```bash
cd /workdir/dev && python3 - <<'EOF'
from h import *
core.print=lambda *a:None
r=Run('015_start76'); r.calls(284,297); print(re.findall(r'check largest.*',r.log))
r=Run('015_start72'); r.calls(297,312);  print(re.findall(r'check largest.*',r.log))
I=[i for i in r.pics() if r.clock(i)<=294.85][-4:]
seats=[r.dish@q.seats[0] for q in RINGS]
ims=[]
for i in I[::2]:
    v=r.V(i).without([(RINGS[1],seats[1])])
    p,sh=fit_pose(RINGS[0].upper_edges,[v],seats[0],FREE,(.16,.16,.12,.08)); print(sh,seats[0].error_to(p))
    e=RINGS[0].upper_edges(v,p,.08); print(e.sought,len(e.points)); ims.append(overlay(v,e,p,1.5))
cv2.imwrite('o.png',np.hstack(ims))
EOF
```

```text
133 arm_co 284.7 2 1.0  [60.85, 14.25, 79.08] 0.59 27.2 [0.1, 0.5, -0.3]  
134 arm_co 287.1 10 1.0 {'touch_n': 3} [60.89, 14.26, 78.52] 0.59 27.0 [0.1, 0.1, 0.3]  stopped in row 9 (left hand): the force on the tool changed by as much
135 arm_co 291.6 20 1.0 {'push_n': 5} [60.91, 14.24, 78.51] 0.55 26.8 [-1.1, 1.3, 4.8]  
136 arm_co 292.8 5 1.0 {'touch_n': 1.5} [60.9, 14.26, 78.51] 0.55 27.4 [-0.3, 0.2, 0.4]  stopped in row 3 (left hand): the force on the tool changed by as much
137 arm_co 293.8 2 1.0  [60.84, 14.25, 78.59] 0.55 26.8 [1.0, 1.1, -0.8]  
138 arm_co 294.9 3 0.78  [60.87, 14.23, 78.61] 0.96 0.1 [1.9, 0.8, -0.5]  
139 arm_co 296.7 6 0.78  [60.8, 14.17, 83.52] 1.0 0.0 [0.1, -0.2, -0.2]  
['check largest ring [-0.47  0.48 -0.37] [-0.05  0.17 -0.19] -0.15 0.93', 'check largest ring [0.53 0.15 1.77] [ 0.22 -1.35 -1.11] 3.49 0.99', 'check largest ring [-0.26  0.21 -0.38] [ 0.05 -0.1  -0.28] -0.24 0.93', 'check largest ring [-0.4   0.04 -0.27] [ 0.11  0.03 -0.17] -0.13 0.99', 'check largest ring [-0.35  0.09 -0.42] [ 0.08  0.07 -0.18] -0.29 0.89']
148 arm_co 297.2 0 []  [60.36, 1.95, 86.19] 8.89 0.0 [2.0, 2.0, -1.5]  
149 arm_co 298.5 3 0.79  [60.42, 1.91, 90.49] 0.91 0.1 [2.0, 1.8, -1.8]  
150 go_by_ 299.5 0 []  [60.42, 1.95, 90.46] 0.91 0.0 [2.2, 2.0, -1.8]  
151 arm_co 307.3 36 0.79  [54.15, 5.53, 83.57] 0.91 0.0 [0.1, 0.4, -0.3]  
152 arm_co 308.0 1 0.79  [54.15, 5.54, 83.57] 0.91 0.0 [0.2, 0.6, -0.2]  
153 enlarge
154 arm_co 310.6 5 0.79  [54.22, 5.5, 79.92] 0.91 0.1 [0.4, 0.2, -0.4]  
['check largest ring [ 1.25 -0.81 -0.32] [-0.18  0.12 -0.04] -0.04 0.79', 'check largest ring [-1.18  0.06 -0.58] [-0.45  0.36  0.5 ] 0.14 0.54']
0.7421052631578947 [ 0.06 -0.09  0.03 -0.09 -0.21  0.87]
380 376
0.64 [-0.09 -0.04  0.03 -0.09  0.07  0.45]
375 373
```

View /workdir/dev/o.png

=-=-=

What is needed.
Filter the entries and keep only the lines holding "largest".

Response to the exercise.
r=Run('015_start76'); r.calls(284,297); print(re.findall(r'check largest.*',r.log))
r=Run('015_start72'); r.calls(297,312);  print(re.findall(r'check largest.*',r.log))
['check largest ring [-0.47  0.48 -0.37] [-0.05  0.17 -0.19] -0.15 0.93', 'check largest ring [0.53 0.15 1.77] [ 0.22 -1.35 -1.11] 3.49 0.99', 'check largest ring [-0.26  0.21 -0.38] [ 0.05 -0.1  -0.28] -0.24 0.93', 'check largest ring [-0.4   0.04 -0.27] [ 0.11  0.03 -0.17] -0.13 0.99', 'check largest ring [-0.35  0.09 -0.42] [ 0.08  0.07 -0.18] -0.29 0.89']
['check largest ring [ 1.25 -0.81 -0.32] [-0.18  0.12 -0.04] -0.04 0.79', 'check largest ring [-1.18  0.06 -0.58] [-0.45  0.36  0.5 ] 0.14 0.54']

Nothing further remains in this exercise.